|
Marjorie Maddox
Hafer
(pen name: Marjorie Maddox) |
Biography
Director of Creative Writing and Professor of English at Lock Haven
University, Marjorie Maddox has published
Weeknights At The Cathedral
(an Editions
Selection, WordTech, 2006),
Transplant,
Transport, Transubstantiation
(2004 Yellowglen Prize, WordTech
Editions),
Perpendicular As I
(1994 Sandstone Book Award),
When The Wood Clacks Out Your Name: Baseball
Poems
(2001 Redgreene Press Chapbook
Winner),
Body Parts
(Anamnesis Press, 1999),
Ecclesia (Franciscan University Press, 1997), How to Fit God into
a Poem (1993 Painted Bride Chapbook Winner), and Nightrider to
Edinburgh (1986 Amelia Chapbook Winner), as well as over 350 poems, stories,
and essays in such journals and anthologies as Poetry, Prairie Schooner,
Crab Orchard Review, and Image: A Journal of the Arts and Religion.
Her fiction has appeared in many journals, newspapers, and
magazines, including The Sonora Review, The Great Stream Review, Cream City
Review, Art Times, US Catholic, Midway Journal, and the anthology
Dirt, published by The New Yinzer in Pittsburgh. Her short story
collection, What She Was Saying, was one of three finalists for the 2005
Katherine Anne Porter Book Award and a semifinalist for Eastern Washington
University’s Spokane Fiction Book
Award, Louisiana University Press’ Yellow Shoe Book Award, and Leapfrog Press' Book Award.
In addition,
she is the co-editor, with Jerry Wemple, of
Common Wealth: Contemporary Poets on
Pennsylvania
(Penn State Press, 2005) and has two children’s books,
A Crossing of Zebras: Animal Packs in Poetry
(Boyds Mills Press/WordSong, 2008) and
Rules of the Game: Baseball Poems
(Boyds Mills Press/WordSong,
2009).
Transplant, Transport, Transubstantiation
was a
runner-up (Brittingham), finalist, or semifinalist at 20 national
competitions, including the Nicholas Roerich Poetry Prize, OSU The
Journal Award, the Vassar Miller Prize, New Issues Press, the Coffee
House Press Poetry Prize, and the Winthrop Poetry Series Prize from Pleiades
Press. Local News From Someplace Else has been a finalist for the
Samuel French Morse Poetry Award, sponsored by Northeastern University; for the
Kentucky Women’s Prize, sponsored by Sarabande; for the Magellan Prize,
sponsored by Button Wood Press; for the Mammoth Books Poetry Award; the
Ashland Poetry Press Prize; and a semifinalist for the Crab Orchard Poetry
Award, and elsewhere.
Marjorie studied with A. R. Ammons, Robert Morgan,
Phyllis Janowitz, and Ken McClane at Cornell, where she received the Sage
Graduate Fellowship for her M.F.A. in poetry in 1989, and at the University
of Louisville with Sena Jeter Naslund, where she received an M.A. in English.

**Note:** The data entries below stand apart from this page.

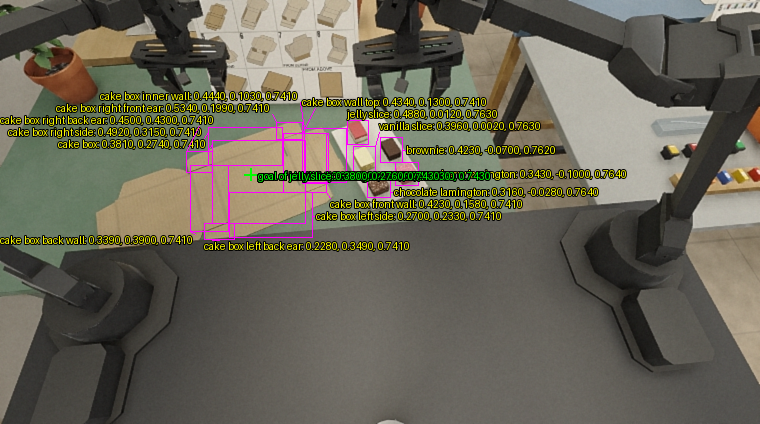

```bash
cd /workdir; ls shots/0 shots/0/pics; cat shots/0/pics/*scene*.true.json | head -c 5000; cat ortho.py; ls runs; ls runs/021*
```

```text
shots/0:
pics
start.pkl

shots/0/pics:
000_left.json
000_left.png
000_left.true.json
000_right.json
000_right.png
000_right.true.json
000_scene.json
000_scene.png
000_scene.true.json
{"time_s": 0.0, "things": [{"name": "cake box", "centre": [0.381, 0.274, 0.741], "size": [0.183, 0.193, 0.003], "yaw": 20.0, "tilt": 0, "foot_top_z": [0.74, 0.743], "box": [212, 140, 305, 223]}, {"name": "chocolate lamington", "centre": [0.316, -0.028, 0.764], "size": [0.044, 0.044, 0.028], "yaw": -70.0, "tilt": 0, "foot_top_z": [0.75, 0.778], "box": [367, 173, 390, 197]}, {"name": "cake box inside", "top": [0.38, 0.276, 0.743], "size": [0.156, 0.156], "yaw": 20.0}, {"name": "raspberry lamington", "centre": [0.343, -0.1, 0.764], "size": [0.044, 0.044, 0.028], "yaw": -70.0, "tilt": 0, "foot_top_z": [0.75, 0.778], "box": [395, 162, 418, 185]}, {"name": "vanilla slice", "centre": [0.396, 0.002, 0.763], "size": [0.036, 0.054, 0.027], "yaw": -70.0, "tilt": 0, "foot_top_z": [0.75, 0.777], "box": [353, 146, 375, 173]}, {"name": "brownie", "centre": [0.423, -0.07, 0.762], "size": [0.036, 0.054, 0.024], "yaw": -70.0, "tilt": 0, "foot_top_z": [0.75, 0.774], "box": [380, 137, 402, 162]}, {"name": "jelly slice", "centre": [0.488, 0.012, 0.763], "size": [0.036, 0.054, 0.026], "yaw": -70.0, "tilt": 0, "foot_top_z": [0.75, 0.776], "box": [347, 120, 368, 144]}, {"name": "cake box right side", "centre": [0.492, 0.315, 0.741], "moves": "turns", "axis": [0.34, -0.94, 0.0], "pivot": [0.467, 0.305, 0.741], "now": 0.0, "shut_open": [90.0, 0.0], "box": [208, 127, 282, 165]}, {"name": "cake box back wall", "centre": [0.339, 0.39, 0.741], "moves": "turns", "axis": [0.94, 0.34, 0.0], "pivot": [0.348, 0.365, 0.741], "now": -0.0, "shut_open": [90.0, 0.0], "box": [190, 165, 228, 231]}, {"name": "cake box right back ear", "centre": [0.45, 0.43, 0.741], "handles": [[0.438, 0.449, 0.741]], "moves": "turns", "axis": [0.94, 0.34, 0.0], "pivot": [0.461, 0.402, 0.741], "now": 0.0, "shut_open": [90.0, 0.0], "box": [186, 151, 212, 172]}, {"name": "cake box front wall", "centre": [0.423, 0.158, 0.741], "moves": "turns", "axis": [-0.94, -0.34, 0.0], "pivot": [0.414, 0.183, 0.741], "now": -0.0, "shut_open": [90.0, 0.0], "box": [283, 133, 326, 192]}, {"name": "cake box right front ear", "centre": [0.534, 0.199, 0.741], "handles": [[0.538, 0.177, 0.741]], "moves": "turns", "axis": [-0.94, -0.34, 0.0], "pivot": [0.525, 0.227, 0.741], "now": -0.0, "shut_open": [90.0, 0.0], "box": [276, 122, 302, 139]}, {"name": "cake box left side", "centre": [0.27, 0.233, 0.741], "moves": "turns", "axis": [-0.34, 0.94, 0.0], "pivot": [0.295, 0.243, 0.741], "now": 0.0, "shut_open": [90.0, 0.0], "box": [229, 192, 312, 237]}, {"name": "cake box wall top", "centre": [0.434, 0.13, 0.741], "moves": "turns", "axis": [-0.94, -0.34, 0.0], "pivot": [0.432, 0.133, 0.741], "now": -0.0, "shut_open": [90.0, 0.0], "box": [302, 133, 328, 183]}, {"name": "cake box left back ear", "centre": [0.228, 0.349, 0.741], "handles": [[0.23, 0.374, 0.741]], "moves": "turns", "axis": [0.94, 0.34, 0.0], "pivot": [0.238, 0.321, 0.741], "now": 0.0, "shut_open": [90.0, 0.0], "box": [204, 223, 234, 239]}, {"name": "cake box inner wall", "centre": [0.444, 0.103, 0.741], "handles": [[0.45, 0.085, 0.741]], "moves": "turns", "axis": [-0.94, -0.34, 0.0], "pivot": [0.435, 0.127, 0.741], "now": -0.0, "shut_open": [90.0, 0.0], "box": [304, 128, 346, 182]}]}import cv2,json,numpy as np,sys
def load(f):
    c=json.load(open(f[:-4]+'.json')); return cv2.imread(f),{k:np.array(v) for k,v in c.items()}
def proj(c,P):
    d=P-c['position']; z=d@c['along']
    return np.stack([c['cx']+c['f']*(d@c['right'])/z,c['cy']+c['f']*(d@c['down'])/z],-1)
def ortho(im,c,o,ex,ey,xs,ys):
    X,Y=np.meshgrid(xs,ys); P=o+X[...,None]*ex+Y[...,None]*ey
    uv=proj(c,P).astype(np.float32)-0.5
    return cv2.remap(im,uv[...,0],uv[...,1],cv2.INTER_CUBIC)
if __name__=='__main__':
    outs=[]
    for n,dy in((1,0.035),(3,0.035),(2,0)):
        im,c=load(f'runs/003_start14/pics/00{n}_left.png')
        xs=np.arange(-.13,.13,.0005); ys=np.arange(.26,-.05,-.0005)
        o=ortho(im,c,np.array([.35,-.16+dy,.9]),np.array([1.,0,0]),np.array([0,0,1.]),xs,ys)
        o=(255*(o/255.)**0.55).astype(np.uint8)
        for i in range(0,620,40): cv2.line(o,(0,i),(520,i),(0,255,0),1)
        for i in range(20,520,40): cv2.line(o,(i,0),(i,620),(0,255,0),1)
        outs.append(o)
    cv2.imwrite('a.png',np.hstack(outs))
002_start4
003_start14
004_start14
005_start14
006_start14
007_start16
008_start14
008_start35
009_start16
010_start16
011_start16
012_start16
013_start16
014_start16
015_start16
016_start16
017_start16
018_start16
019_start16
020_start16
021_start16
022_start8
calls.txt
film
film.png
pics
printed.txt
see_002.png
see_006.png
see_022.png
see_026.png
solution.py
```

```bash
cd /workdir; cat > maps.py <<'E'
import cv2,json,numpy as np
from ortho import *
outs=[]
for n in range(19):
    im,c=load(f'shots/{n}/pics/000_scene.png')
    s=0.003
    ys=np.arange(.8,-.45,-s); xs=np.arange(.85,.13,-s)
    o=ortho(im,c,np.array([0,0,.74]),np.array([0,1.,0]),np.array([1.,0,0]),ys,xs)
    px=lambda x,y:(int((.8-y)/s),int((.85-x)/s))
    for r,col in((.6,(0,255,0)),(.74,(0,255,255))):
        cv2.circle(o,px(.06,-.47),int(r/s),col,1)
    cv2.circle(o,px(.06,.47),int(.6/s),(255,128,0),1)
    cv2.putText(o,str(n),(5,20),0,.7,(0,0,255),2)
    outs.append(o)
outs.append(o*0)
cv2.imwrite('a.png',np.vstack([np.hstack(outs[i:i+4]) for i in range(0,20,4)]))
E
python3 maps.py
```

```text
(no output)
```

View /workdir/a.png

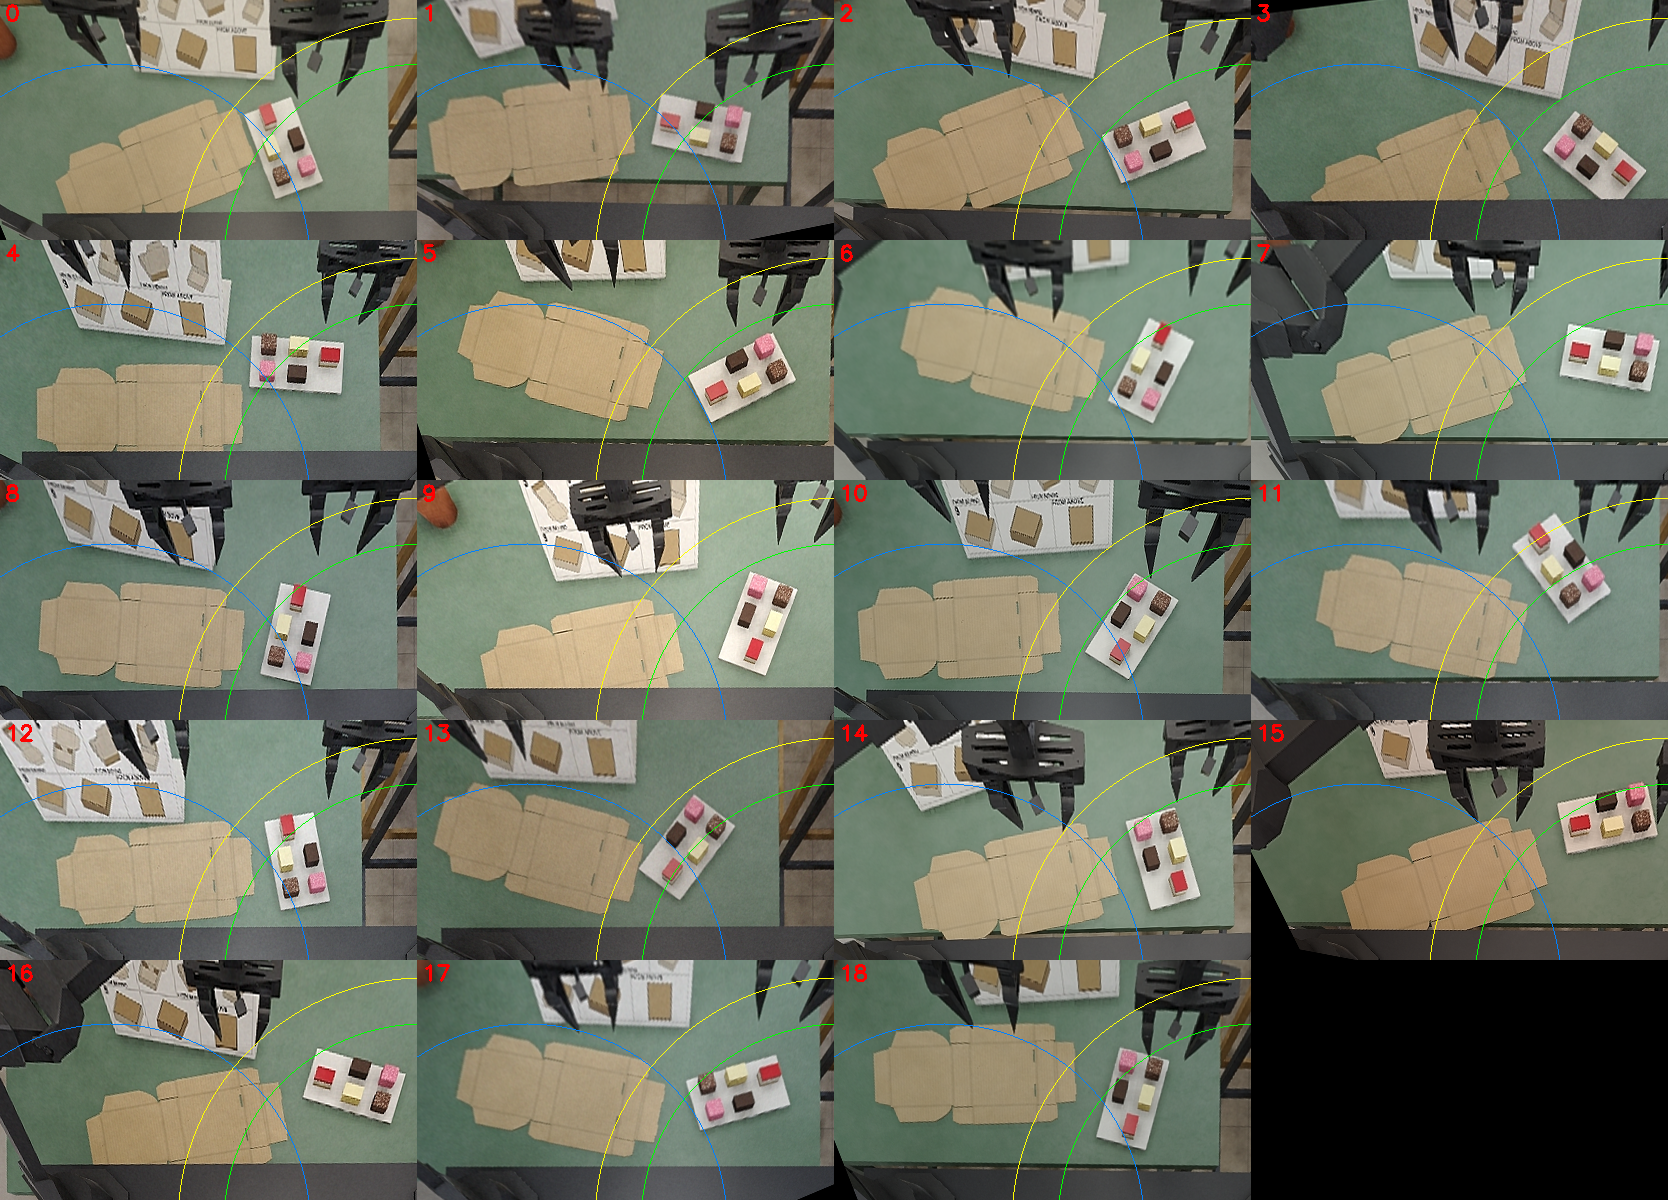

Her numerous honors include Cornell University’s Chasen Award, the 2000
Paumanok Poetry Award, an Academy of American Poets Prize, the Seattle
Review’s Bentley Prize for Poetry, a Breadloaf Scholarship, and four
Pushcart Prize nominations. She lives with her husband and two children in
Williamsport, Pa., birthplace of Little League and home of the Little League
World Series. She is the great-niece of baseball legend Branch Rickey, the
Brooklyn Dodgers manager who helped break the color barrier by signing
Jackie Robinson.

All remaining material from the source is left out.